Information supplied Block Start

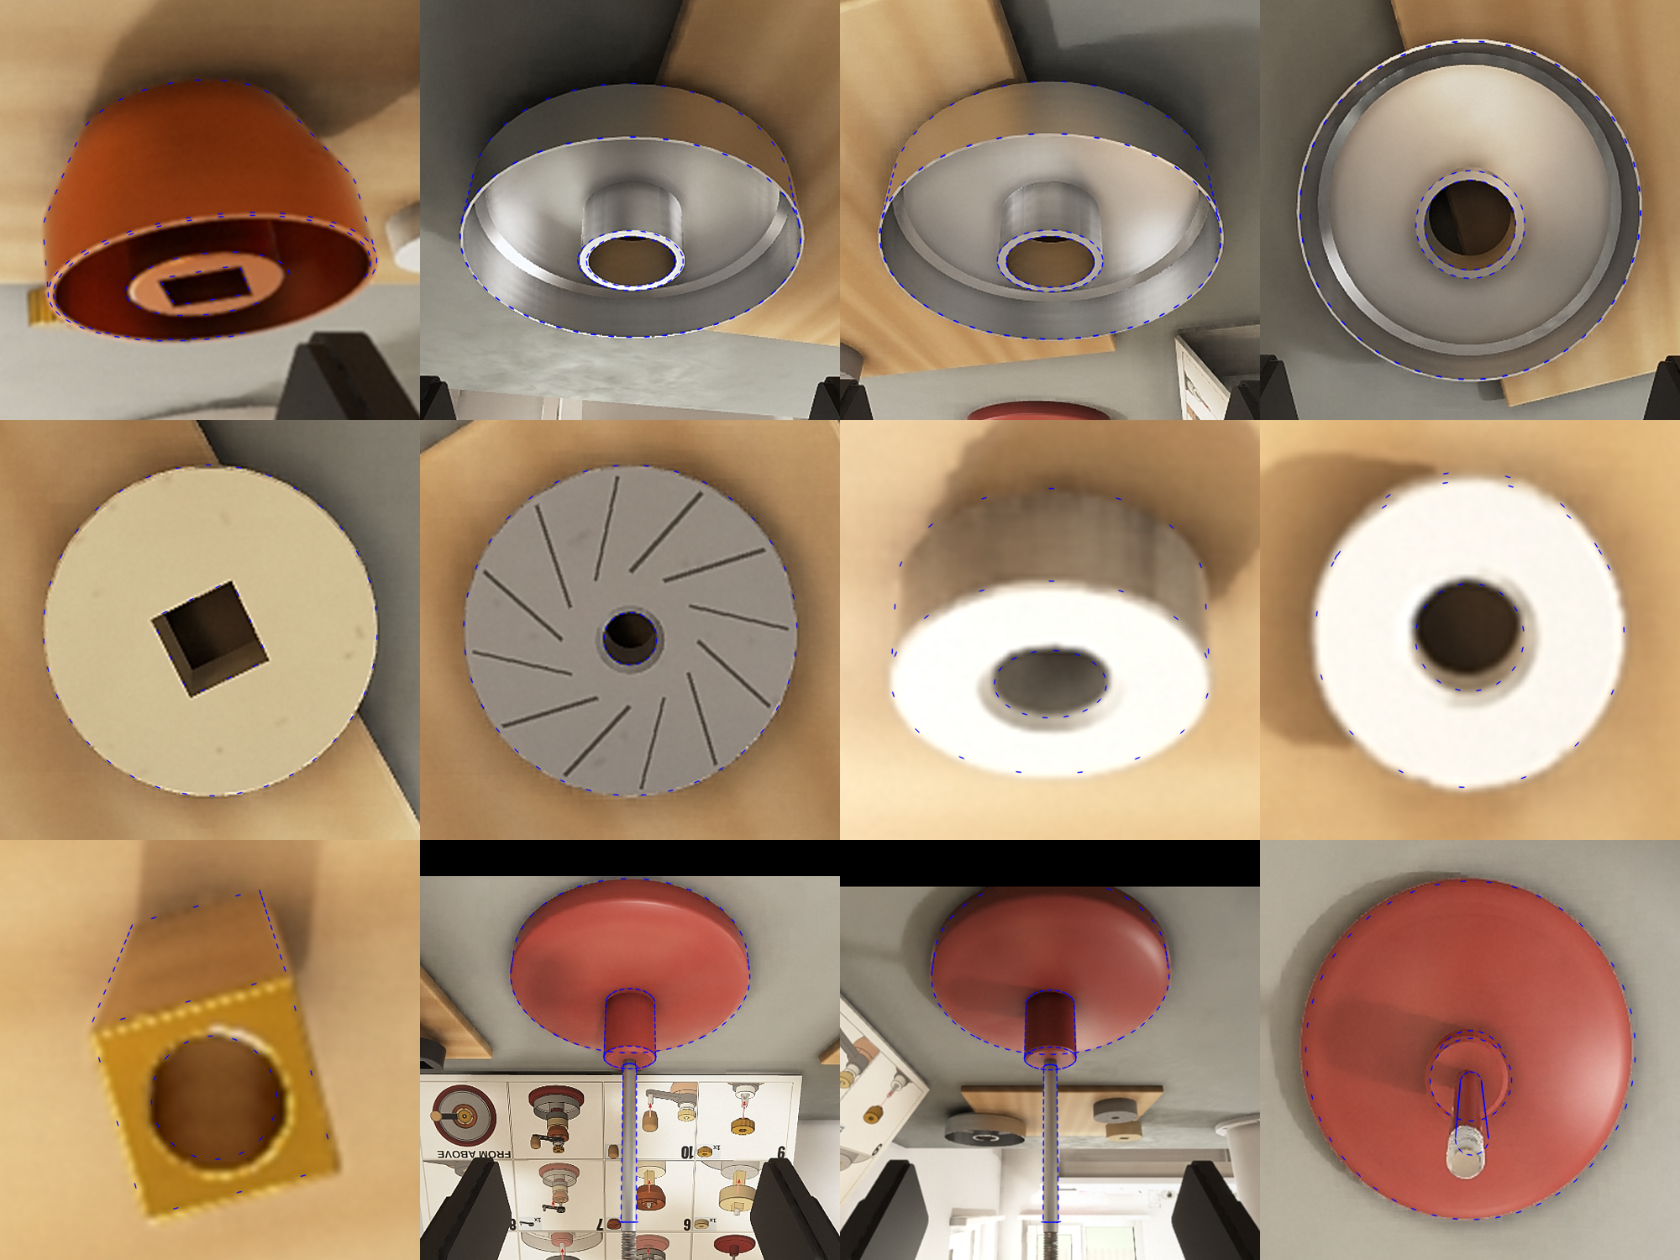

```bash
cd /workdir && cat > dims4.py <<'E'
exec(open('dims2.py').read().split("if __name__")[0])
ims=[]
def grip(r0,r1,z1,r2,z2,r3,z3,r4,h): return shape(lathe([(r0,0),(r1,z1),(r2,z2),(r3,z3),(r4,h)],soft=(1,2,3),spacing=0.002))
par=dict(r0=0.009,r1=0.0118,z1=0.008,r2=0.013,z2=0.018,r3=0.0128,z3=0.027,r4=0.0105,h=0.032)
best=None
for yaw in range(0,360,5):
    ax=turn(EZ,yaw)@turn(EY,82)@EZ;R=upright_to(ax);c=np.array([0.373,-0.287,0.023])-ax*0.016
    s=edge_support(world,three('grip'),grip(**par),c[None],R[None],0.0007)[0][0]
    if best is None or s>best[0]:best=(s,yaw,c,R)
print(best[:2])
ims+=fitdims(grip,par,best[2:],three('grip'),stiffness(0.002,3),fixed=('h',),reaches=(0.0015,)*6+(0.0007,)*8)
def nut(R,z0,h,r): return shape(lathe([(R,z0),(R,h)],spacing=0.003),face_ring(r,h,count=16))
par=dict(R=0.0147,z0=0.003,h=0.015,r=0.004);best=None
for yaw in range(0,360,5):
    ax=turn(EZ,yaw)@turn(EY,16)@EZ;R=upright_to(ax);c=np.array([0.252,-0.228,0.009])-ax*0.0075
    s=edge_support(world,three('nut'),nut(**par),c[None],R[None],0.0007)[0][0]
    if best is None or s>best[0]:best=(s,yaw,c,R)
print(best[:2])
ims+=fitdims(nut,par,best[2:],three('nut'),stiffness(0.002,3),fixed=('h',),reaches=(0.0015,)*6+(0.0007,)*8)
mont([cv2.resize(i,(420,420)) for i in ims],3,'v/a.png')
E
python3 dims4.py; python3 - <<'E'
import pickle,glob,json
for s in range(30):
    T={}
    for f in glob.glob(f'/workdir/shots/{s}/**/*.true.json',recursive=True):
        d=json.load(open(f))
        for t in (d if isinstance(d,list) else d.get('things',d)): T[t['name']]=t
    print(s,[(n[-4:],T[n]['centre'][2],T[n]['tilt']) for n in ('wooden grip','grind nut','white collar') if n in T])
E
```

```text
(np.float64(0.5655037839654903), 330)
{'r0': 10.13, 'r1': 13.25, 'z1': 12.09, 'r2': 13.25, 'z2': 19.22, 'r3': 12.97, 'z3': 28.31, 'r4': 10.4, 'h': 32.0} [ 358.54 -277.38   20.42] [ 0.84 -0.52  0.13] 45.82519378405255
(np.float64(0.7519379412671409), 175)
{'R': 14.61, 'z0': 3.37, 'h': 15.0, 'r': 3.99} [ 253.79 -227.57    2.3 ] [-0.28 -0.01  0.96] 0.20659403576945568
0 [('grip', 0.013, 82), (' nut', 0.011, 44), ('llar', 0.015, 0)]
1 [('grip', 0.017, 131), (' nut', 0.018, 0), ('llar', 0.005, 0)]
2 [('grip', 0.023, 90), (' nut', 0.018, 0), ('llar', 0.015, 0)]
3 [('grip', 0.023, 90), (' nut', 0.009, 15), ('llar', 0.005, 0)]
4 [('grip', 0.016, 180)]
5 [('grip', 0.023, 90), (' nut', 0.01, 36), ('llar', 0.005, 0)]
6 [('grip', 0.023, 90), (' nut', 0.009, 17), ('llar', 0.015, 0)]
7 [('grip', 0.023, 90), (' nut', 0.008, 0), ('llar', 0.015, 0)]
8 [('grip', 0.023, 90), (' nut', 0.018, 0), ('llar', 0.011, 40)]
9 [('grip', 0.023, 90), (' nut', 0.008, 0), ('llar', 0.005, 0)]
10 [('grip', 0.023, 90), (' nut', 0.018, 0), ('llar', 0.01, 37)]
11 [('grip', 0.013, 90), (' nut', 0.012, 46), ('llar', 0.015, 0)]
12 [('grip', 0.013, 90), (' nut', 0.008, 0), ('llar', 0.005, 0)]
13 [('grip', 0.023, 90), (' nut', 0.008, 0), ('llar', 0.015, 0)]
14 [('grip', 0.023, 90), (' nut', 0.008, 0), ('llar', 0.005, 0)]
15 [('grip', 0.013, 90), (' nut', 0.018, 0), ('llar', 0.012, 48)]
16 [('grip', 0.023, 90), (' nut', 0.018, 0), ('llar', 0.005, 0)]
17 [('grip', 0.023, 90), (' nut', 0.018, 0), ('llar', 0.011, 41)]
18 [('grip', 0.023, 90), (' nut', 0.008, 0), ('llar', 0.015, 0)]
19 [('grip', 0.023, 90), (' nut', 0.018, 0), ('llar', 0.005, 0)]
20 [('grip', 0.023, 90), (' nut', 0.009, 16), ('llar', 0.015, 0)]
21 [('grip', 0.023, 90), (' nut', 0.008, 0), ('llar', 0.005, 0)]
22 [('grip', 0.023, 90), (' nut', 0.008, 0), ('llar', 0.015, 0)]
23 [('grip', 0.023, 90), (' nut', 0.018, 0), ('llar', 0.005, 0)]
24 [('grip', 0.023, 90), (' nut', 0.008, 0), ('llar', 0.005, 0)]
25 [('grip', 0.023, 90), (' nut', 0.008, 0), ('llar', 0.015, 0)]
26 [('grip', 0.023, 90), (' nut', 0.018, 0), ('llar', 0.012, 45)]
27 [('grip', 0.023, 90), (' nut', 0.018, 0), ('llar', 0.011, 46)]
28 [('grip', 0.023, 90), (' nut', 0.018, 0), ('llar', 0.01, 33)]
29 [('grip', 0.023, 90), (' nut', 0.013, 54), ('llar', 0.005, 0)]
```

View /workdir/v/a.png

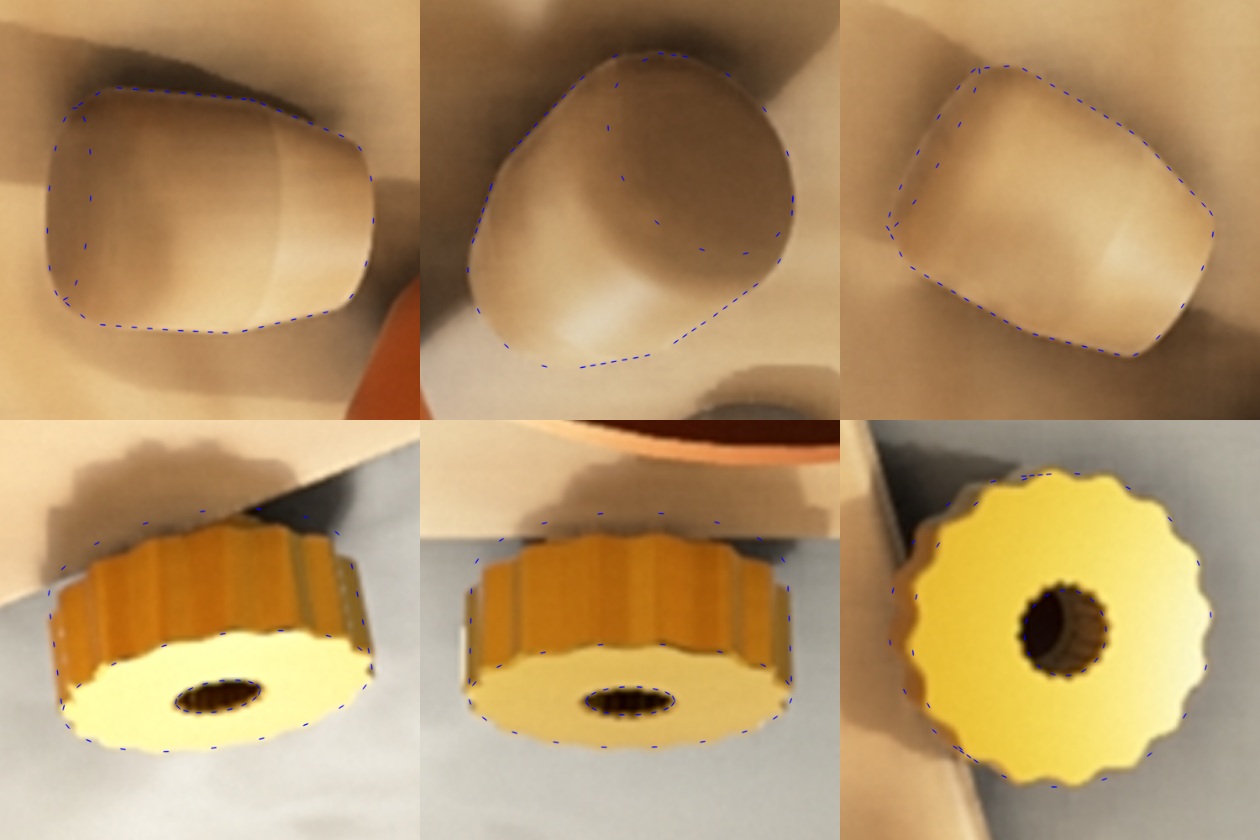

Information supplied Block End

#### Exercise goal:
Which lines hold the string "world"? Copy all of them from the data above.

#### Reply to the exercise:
    s=edge_support(world,three('grip'),grip(**par),c[None],R[None],0.0007)[0][0]
    s=edge_support(world,three('nut'),nut(**par),c[None],R[None],0.0007)[0][0]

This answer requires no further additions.